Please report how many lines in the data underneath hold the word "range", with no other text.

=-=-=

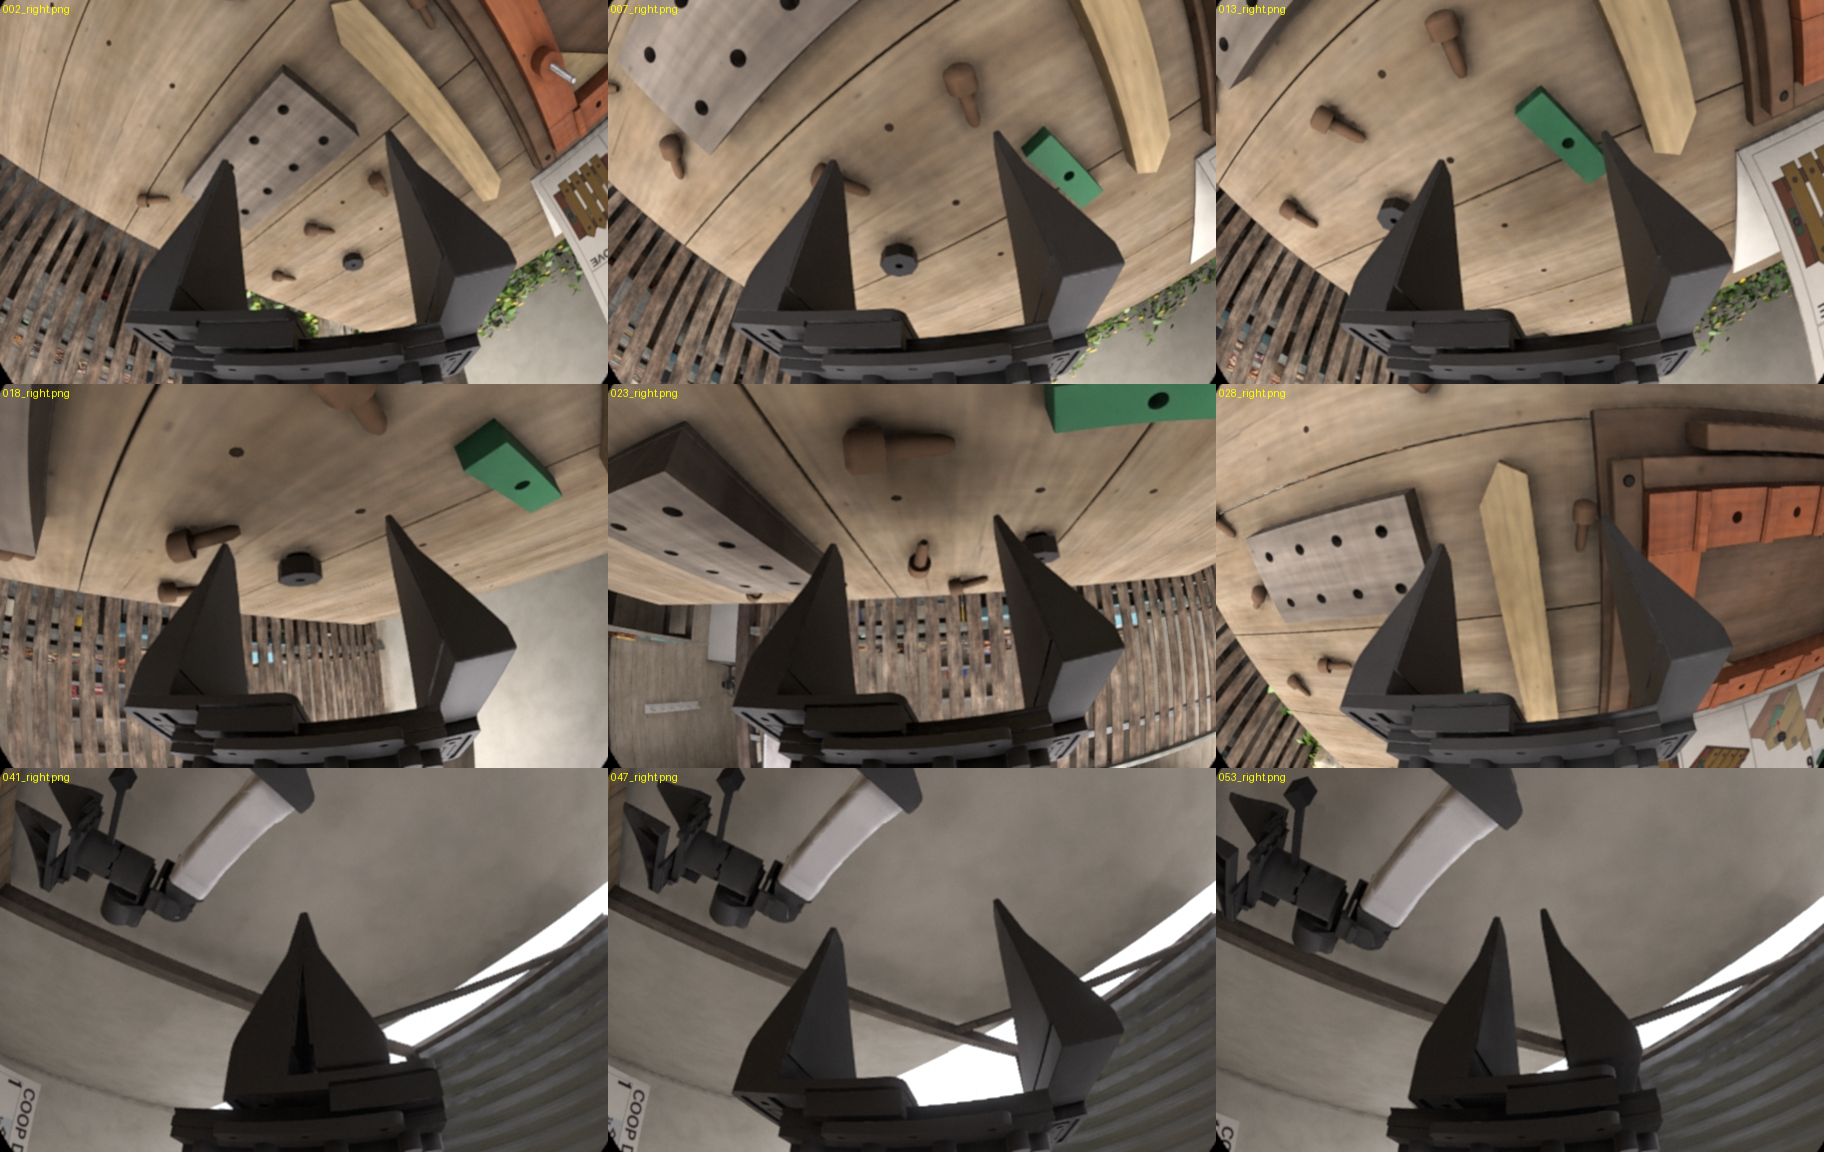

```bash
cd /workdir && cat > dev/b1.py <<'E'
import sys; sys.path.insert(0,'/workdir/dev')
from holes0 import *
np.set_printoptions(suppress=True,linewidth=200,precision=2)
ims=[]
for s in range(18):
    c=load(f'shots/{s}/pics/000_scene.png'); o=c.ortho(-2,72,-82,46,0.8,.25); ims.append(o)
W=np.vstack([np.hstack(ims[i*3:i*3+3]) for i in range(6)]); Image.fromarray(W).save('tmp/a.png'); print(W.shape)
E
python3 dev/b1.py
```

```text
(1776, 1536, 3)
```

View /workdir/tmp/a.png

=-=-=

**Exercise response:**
2